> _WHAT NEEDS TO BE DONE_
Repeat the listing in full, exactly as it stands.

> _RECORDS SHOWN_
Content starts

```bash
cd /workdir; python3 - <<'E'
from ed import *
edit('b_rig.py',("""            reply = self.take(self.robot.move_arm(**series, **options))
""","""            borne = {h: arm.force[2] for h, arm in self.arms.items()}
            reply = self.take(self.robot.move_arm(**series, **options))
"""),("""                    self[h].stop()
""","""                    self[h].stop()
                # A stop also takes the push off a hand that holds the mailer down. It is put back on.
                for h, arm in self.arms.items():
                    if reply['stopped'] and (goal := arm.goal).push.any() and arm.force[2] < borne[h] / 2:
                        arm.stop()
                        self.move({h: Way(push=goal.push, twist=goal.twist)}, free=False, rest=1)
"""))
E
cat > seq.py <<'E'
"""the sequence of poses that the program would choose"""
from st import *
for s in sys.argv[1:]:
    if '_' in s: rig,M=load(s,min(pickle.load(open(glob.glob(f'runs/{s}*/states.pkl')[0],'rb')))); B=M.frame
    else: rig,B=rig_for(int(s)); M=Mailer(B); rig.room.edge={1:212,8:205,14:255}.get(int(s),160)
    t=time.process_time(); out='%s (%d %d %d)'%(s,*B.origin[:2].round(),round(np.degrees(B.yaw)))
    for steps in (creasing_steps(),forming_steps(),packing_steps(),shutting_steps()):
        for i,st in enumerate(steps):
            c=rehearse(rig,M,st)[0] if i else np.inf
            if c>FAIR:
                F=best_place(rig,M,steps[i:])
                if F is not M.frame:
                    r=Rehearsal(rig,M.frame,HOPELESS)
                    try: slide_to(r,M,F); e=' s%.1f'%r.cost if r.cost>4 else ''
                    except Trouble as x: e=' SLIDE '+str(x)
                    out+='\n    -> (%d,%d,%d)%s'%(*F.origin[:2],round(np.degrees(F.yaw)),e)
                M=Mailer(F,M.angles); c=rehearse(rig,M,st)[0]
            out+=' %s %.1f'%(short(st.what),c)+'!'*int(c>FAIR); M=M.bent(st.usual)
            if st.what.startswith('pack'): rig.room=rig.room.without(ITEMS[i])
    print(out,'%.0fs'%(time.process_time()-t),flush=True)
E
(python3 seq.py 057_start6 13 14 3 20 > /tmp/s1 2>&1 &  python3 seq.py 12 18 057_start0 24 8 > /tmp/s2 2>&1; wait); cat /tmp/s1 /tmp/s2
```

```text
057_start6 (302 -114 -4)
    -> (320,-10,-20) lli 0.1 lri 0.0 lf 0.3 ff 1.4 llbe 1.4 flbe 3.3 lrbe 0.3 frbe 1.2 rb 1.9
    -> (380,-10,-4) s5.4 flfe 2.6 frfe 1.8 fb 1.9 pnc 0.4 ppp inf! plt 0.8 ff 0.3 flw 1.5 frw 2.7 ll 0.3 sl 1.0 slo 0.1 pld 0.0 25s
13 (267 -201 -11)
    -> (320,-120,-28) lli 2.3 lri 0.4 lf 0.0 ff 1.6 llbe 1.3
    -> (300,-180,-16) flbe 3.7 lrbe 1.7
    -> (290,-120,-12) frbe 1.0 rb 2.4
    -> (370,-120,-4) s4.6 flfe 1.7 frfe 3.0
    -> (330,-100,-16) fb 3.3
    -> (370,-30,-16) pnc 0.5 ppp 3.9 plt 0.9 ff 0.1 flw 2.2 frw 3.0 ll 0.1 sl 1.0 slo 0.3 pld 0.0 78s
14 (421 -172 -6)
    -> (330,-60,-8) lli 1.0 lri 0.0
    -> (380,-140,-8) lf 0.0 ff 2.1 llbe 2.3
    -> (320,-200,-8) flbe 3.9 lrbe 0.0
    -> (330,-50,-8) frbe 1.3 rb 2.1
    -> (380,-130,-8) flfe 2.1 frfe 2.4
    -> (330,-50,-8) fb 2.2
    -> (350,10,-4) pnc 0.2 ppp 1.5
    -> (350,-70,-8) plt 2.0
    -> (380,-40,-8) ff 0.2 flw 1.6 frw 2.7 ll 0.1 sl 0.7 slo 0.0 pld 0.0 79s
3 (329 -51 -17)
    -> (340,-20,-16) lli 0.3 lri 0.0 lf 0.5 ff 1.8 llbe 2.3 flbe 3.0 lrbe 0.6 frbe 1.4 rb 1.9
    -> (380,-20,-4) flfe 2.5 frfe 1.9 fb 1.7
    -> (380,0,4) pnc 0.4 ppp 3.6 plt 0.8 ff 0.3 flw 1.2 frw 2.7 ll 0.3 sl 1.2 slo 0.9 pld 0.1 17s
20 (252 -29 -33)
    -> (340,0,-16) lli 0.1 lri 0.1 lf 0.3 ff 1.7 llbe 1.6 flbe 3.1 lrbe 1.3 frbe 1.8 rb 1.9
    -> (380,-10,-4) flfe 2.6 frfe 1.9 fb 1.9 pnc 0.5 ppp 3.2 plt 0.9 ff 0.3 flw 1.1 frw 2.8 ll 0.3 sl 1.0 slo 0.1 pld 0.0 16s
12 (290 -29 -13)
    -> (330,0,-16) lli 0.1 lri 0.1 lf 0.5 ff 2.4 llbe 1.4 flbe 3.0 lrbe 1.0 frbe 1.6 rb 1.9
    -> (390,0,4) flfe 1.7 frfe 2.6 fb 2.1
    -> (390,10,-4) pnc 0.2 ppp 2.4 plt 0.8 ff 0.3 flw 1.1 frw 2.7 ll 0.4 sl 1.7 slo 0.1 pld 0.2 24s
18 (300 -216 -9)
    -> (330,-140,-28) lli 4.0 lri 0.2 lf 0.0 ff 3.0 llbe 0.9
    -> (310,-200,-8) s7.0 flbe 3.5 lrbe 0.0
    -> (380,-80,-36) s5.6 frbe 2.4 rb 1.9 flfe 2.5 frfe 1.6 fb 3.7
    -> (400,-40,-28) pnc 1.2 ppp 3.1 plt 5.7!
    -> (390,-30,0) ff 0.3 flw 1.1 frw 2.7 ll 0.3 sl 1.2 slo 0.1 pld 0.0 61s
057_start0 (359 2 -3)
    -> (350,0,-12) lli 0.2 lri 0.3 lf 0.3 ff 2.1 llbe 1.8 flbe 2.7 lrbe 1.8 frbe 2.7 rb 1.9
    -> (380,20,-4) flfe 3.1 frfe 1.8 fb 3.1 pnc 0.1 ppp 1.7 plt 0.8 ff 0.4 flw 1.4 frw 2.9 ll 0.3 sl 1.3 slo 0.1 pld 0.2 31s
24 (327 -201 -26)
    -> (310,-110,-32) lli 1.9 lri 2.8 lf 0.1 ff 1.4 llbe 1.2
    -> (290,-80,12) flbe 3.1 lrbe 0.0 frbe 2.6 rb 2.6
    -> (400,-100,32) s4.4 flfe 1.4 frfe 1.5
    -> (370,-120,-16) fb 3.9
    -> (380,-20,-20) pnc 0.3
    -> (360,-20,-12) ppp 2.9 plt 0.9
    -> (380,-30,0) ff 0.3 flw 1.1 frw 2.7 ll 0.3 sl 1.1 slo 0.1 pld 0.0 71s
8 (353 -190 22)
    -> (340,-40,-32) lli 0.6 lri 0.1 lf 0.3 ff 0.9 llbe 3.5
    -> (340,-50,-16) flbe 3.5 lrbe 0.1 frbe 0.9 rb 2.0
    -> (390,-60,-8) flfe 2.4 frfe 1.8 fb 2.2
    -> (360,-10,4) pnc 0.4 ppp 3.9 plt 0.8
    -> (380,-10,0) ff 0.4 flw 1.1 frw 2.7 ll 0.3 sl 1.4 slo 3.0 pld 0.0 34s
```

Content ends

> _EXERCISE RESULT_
```bash
cd /workdir; python3 - <<'E'
from ed import *
edit('b_rig.py',("""            reply = self.take(self.robot.move_arm(**series, **options))
""","""            borne = {h: arm.force[2] for h, arm in self.arms.items()}
            reply = self.take(self.robot.move_arm(**series, **options))
"""),("""                    self[h].stop()
""","""                    self[h].stop()
                # A stop also takes the push off a hand that holds the mailer down. It is put back on.
                for h, arm in self.arms.items():
                    if reply['stopped'] and (goal := arm.goal).push.any() and arm.force[2] < borne[h] / 2:
                        arm.stop()
                        self.move({h: Way(push=goal.push, twist=goal.twist)}, free=False, rest=1)
"""))
E
cat > seq.py <<'E'
"""the sequence of poses that the program would choose"""
from st import *
for s in sys.argv[1:]:
    if '_' in s: rig,M=load(s,min(pickle.load(open(glob.glob(f'runs/{s}*/states.pkl')[0],'rb')))); B=M.frame
    else: rig,B=rig_for(int(s)); M=Mailer(B); rig.room.edge={1:212,8:205,14:255}.get(int(s),160)
    t=time.process_time(); out='%s (%d %d %d)'%(s,*B.origin[:2].round(),round(np.degrees(B.yaw)))
    for steps in (creasing_steps(),forming_steps(),packing_steps(),shutting_steps()):
        for i,st in enumerate(steps):
            c=rehearse(rig,M,st)[0] if i else np.inf
            if c>FAIR:
                F=best_place(rig,M,steps[i:])
                if F is not M.frame:
                    r=Rehearsal(rig,M.frame,HOPELESS)
                    try: slide_to(r,M,F); e=' s%.1f'%r.cost if r.cost>4 else ''
                    except Trouble as x: e=' SLIDE '+str(x)
                    out+='\n    -> (%d,%d,%d)%s'%(*F.origin[:2],round(np.degrees(F.yaw)),e)
                M=Mailer(F,M.angles); c=rehearse(rig,M,st)[0]
            out+=' %s %.1f'%(short(st.what),c)+'!'*int(c>FAIR); M=M.bent(st.usual)
            if st.what.startswith('pack'): rig.room=rig.room.without(ITEMS[i])
    print(out,'%.0fs'%(time.process_time()-t),flush=True)
E
(python3 seq.py 057_start6 13 14 3 20 > /tmp/s1 2>&1 &  python3 seq.py 12 18 057_start0 24 8 > /tmp/s2 2>&1; wait); cat /tmp/s1 /tmp/s2
```

```text
057_start6 (302 -114 -4)
    -> (320,-10,-20) lli 0.1 lri 0.0 lf 0.3 ff 1.4 llbe 1.4 flbe 3.3 lrbe 0.3 frbe 1.2 rb 1.9
    -> (380,-10,-4) s5.4 flfe 2.6 frfe 1.8 fb 1.9 pnc 0.4 ppp inf! plt 0.8 ff 0.3 flw 1.5 frw 2.7 ll 0.3 sl 1.0 slo 0.1 pld 0.0 25s
13 (267 -201 -11)
    -> (320,-120,-28) lli 2.3 lri 0.4 lf 0.0 ff 1.6 llbe 1.3
    -> (300,-180,-16) flbe 3.7 lrbe 1.7
    -> (290,-120,-12) frbe 1.0 rb 2.4
    -> (370,-120,-4) s4.6 flfe 1.7 frfe 3.0
    -> (330,-100,-16) fb 3.3
    -> (370,-30,-16) pnc 0.5 ppp 3.9 plt 0.9 ff 0.1 flw 2.2 frw 3.0 ll 0.1 sl 1.0 slo 0.3 pld 0.0 78s
14 (421 -172 -6)
    -> (330,-60,-8) lli 1.0 lri 0.0
    -> (380,-140,-8) lf 0.0 ff 2.1 llbe 2.3
    -> (320,-200,-8) flbe 3.9 lrbe 0.0
    -> (330,-50,-8) frbe 1.3 rb 2.1
    -> (380,-130,-8) flfe 2.1 frfe 2.4
    -> (330,-50,-8) fb 2.2
    -> (350,10,-4) pnc 0.2 ppp 1.5
    -> (350,-70,-8) plt 2.0
    -> (380,-40,-8) ff 0.2 flw 1.6 frw 2.7 ll 0.1 sl 0.7 slo 0.0 pld 0.0 79s
3 (329 -51 -17)
    -> (340,-20,-16) lli 0.3 lri 0.0 lf 0.5 ff 1.8 llbe 2.3 flbe 3.0 lrbe 0.6 frbe 1.4 rb 1.9
    -> (380,-20,-4) flfe 2.5 frfe 1.9 fb 1.7
    -> (380,0,4) pnc 0.4 ppp 3.6 plt 0.8 ff 0.3 flw 1.2 frw 2.7 ll 0.3 sl 1.2 slo 0.9 pld 0.1 17s
20 (252 -29 -33)
    -> (340,0,-16) lli 0.1 lri 0.1 lf 0.3 ff 1.7 llbe 1.6 flbe 3.1 lrbe 1.3 frbe 1.8 rb 1.9
    -> (380,-10,-4) flfe 2.6 frfe 1.9 fb 1.9 pnc 0.5 ppp 3.2 plt 0.9 ff 0.3 flw 1.1 frw 2.8 ll 0.3 sl 1.0 slo 0.1 pld 0.0 16s
12 (290 -29 -13)
    -> (330,0,-16) lli 0.1 lri 0.1 lf 0.5 ff 2.4 llbe 1.4 flbe 3.0 lrbe 1.0 frbe 1.6 rb 1.9
    -> (390,0,4) flfe 1.7 frfe 2.6 fb 2.1
    -> (390,10,-4) pnc 0.2 ppp 2.4 plt 0.8 ff 0.3 flw 1.1 frw 2.7 ll 0.4 sl 1.7 slo 0.1 pld 0.2 24s
18 (300 -216 -9)
    -> (330,-140,-28) lli 4.0 lri 0.2 lf 0.0 ff 3.0 llbe 0.9
    -> (310,-200,-8) s7.0 flbe 3.5 lrbe 0.0
    -> (380,-80,-36) s5.6 frbe 2.4 rb 1.9 flfe 2.5 frfe 1.6 fb 3.7
    -> (400,-40,-28) pnc 1.2 ppp 3.1 plt 5.7!
    -> (390,-30,0) ff 0.3 flw 1.1 frw 2.7 ll 0.3 sl 1.2 slo 0.1 pld 0.0 61s
057_start0 (359 2 -3)
    -> (350,0,-12) lli 0.2 lri 0.3 lf 0.3 ff 2.1 llbe 1.8 flbe 2.7 lrbe 1.8 frbe 2.7 rb 1.9
    -> (380,20,-4) flfe 3.1 frfe 1.8 fb 3.1 pnc 0.1 ppp 1.7 plt 0.8 ff 0.4 flw 1.4 frw 2.9 ll 0.3 sl 1.3 slo 0.1 pld 0.2 31s
24 (327 -201 -26)
    -> (310,-110,-32) lli 1.9 lri 2.8 lf 0.1 ff 1.4 llbe 1.2
    -> (290,-80,12) flbe 3.1 lrbe 0.0 frbe 2.6 rb 2.6
    -> (400,-100,32) s4.4 flfe 1.4 frfe 1.5
    -> (370,-120,-16) fb 3.9
    -> (380,-20,-20) pnc 0.3
    -> (360,-20,-12) ppp 2.9 plt 0.9
    -> (380,-30,0) ff 0.3 flw 1.1 frw 2.7 ll 0.3 sl 1.1 slo 0.1 pld 0.0 71s
8 (353 -190 22)
    -> (340,-40,-32) lli 0.6 lri 0.1 lf 0.3 ff 0.9 llbe 3.5
    -> (340,-50,-16) flbe 3.5 lrbe 0.1 frbe 0.9 rb 2.0
    -> (390,-60,-8) flfe 2.4 frfe 1.8 fb 2.2
    -> (360,-10,4) pnc 0.4 ppp 3.9 plt 0.8
    -> (380,-10,0) ff 0.4 flw 1.1 frw 2.7 ll 0.3 sl 1.4 slo 3.0 pld 0.0 34s
```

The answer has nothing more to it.